We only had time for the material on IR satellite photographs
but I've added information on visible photographs also (visible
satellite photographs of clouds won't be covered on the
quiz). The figure below wasn't
shown in class.
IR satellite photographs
When you see satellite photographs of clouds on the TV weather
you are probably seeing an infrared satellite photograph.
1.
An infrared satellite photograph detects the 10 μm
IR radiation actually emitted by the ground, the ocean and by
clouds. You don't depend on seeing reflected sunlight, so clouds can be
photographed during the day and at night, 24 hours per
day. You may recall that 10 μm radiation is in the middle of
the atmospheric window, so this radiation is able to pass through
air without being absorbed. If clouds don't get in the way,
you can see the ground and the ocean on an IR photograph.
2. Clouds do absorb 10 μm
radiation and then reemit 10 μm IR
radiation upwards toward the satellite and down toward the
ground. It is the radiation emitted by the top surface of
the cloud that will travel through the atmosphere and up to the
satellite. The top surface of a low altitude cloud will be
relatively warm. Warmer objects emit stronger IR radiation
than a cool object (the Stefan Boltzmann law). This is shown
as grey on an IR satellite photograph. A grey
unimpressive looking cloud on an IR satellite photograph may
actually be a thick nimbostratus cloud that is producing rain or
snow.
3. Cloud tops found at high altitude are cold and
emit IR radiation at a lower rate or lower intensity.
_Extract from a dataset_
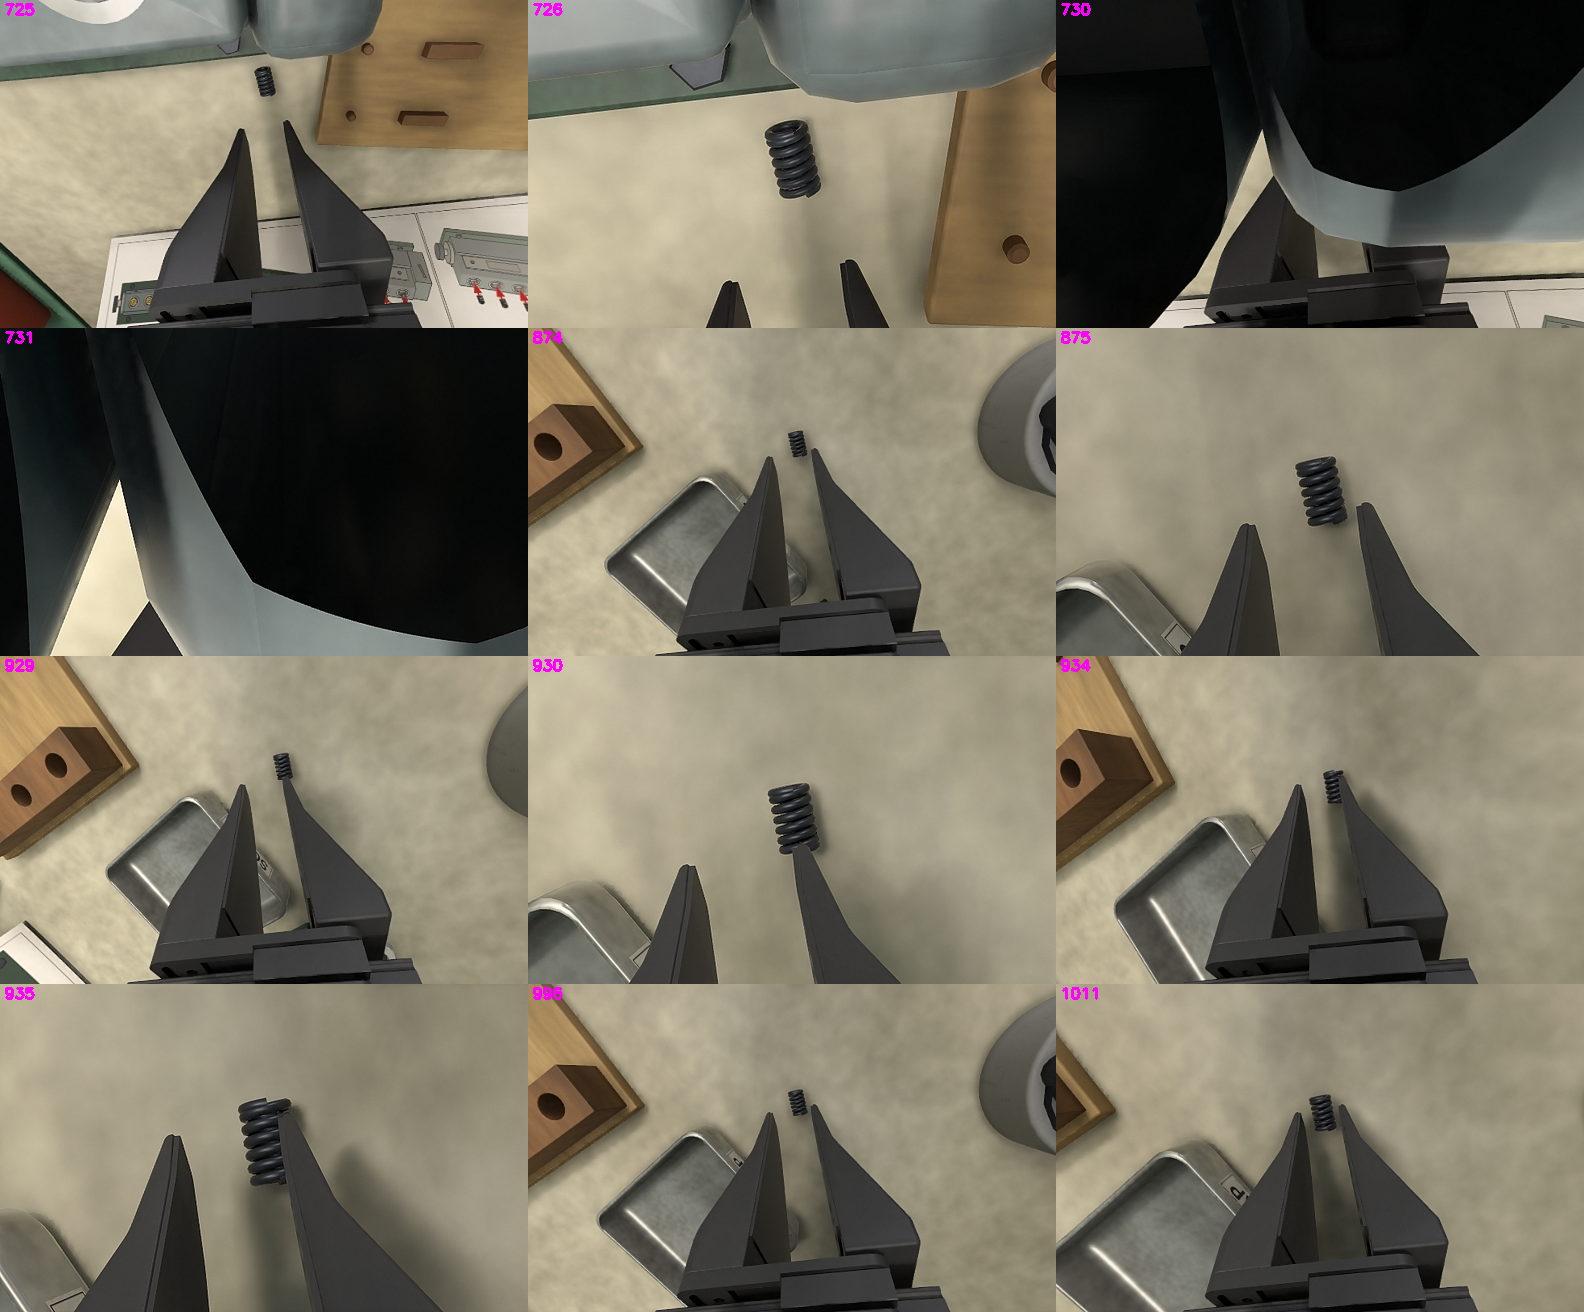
This
shows up white on an IR photograph.
4. Two very different clouds (a thunderstorm and a
cirrostratus cloud) would both appear white on the satellite
photograph and would be difficult to distinguish.
Meteorologists are interested in locating thunderstorms because
they can produce hazardous severe weather. This can't be
done using just IR photographs.
5. And here is what I think is one of the most
interesting things you can see on an IR satellite photograph, it
doesn't have anything to do with clouds. The ground changes
temperature during the course of the day. On an infrared
satellite animation you can watch the ground change from dark grey
or black (afternoon when the ground is warmest) to lighter grey
(early morning when the ground is cold) during the course of a
day. Because of water's high specific heat, the ocean right
alongside doesn't change temperature much during the day and
remains the same shade of grey throughout the day.
Here's a
link to an IR satellite photograph loop on the UA
Atmospheric Sciences Dept. webpage. Watch the ground
change from light grey to dark grey. By comparison the
ocean's shade of grey doesn't appear to change at all.
24 hours of IR
satellite photography (National Weather Service)
The remaining material
wasn't covered in class
Visible satellite photographs
1. A visible satellite photograph photographs sunlight that
is reflected by clouds. It shows what you would see if you
were out in space looking down at the earth. You won't see
clouds on a visible satellite photograph at night.
2. Thick clouds are good reflectors and appear white. The
low altitude layer cloud and the thunderstorm would both appear
white on this photograph and would be difficult to distinguish.
3. Thinner clouds don't reflect as much light and appear
grey.
Here's a summary
The figure below shows how if you
combine both visible and IR photographs you can begin to
distinguish between different types of clouds.
You can use this figure to answer the satellite
photograph question that is on the Quiz #3 Study Guide.